Te convido a pensar mais sobre o que você quer de verdade para você. Quais experiências você quer ter. Que tipo de pessoa você quer se tornar. Te convido a acreditar que alguém como você pode sim, viver os seus sonhos.
A jornada não é linear, nem fácil. É cheia de “nãos” invisíveis, esquecidos entre os poucos “sims” que são celebrados e lembrados por todos. Mas, essa jornada vale a pena. Olhar para trás, e ver sonhos vividos e que se tornaram doces memórias é algo imensurável.
Que daqui alguns anos você também possa me mandar um e-mail, me contando da sua jornada, dividindo como você não apenas viveu seus sonhos, mas como você consegue olhar para trás e ainda não acreditar em todas memórias que você construiu.
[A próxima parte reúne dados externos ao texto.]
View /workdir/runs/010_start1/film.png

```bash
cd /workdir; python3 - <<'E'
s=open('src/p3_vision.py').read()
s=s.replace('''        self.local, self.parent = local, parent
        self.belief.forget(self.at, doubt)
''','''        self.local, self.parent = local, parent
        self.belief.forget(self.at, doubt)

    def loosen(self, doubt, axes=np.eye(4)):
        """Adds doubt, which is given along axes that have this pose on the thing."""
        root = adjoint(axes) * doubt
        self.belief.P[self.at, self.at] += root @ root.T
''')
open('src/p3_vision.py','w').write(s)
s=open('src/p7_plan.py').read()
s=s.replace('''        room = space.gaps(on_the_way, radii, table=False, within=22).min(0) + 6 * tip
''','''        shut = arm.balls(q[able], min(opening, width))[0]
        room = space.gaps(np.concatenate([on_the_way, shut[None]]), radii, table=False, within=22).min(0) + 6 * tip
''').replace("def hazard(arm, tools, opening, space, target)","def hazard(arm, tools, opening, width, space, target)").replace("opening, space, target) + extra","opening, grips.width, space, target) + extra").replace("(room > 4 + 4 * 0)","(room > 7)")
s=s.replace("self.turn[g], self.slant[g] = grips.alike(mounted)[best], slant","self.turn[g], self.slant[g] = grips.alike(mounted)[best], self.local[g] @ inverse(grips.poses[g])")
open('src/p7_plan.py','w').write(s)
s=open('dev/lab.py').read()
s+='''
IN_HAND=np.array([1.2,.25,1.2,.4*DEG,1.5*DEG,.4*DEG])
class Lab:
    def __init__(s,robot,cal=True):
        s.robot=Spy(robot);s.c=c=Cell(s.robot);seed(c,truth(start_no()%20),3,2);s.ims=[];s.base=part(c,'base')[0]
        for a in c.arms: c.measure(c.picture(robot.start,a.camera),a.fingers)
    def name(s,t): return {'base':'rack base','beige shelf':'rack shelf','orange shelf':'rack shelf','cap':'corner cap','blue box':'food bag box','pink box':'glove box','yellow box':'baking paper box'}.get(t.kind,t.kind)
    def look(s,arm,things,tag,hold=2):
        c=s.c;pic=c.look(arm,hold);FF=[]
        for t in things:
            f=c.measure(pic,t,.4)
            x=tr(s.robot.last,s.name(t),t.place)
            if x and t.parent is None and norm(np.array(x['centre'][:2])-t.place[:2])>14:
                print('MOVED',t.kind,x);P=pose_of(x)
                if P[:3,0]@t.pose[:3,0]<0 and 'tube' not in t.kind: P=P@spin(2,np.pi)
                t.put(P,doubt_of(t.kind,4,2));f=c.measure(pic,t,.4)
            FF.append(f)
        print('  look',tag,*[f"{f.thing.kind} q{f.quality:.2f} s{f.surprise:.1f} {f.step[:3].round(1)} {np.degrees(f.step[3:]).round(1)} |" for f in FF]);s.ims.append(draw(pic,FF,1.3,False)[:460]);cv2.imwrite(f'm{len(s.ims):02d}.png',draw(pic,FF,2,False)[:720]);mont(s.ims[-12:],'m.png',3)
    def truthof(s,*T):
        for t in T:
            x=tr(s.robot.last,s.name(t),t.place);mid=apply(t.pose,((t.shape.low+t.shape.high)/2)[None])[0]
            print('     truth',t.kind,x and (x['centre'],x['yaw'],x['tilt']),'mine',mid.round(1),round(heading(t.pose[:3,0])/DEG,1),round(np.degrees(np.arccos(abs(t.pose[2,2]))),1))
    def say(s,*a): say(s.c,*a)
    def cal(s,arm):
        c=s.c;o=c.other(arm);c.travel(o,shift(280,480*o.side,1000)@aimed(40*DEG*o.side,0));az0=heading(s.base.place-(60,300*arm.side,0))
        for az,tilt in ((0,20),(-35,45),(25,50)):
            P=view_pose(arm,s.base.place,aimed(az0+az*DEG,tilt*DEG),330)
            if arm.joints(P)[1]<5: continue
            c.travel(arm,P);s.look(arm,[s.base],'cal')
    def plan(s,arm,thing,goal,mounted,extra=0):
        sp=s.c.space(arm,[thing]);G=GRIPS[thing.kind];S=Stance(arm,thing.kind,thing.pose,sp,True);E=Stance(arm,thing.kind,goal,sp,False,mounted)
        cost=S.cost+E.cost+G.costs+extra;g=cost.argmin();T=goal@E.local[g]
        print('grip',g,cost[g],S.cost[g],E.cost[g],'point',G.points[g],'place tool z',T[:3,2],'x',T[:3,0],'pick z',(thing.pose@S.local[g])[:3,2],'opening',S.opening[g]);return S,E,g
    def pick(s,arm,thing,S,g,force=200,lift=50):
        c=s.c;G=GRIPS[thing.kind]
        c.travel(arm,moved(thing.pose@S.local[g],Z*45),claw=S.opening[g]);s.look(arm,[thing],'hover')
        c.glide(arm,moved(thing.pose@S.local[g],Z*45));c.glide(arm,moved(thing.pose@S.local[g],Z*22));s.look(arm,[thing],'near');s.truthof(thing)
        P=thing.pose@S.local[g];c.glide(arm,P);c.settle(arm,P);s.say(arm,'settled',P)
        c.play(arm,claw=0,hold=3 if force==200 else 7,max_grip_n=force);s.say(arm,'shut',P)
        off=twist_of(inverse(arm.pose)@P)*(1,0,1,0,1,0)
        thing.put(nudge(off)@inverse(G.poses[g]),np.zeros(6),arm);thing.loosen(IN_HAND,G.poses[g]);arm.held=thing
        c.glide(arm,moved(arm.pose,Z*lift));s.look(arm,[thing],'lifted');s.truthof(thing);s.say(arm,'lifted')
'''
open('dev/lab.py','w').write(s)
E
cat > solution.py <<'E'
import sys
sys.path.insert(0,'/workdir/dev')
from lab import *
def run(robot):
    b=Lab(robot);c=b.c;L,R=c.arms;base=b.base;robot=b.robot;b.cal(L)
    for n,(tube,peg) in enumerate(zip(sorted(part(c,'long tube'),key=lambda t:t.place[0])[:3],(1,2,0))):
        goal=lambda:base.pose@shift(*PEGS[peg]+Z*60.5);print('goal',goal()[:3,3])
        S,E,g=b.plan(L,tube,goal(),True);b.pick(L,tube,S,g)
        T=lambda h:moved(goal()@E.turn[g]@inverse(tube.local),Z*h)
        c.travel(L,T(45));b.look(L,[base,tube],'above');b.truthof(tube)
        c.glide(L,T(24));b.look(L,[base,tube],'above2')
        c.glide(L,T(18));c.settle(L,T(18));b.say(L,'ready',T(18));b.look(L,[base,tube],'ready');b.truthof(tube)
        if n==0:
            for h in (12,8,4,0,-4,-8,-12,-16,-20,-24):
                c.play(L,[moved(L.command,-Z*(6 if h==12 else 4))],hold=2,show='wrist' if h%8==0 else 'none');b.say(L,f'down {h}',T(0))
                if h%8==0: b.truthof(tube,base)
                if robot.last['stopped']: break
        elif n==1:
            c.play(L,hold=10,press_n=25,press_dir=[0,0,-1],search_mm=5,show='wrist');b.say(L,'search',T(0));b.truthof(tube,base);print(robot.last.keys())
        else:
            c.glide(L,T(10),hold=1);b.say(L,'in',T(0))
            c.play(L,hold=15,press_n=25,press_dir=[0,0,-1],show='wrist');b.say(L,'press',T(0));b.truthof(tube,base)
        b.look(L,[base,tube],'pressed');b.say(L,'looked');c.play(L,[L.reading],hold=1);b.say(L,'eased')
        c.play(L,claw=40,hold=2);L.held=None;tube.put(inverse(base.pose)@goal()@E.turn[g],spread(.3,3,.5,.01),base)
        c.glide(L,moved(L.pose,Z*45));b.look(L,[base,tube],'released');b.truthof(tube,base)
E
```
Onde há uma vontade, há um caminho.
Que carta maravilhosa Ana, mas acima de tudo uma grande gratidão por tamanha inspiração que pude sentir ao ler teu relato. Encontrei sua carta por acaso mas foi justamente o que eu precisava ouvir de alguém uma vez que ainda estou na parte de receber "nãos" em minha jornada. Ter alguns pensamentos negativos são inevitáveis em meio a tudo isso mas continuo procurando forças para conseguir transformar meus sonhos em boas e necessárias memórias. Muito grata por vc ter compartilhado este relato! ✨
Minha mais sincera gratidão Ana, por cada palavra, por cada ensinamento e insensitivo. Suas palavras me trazem a um estado de espirito inestimável. Espero muito que daqui a um ano eu possa estar te contando de como cada um destes momentos e vivencias compartilhadas me ajudaram a ultrapassar as minhas barreiras internas e de como estou vivendo a vida que eu sempre sonhei. Gratidão!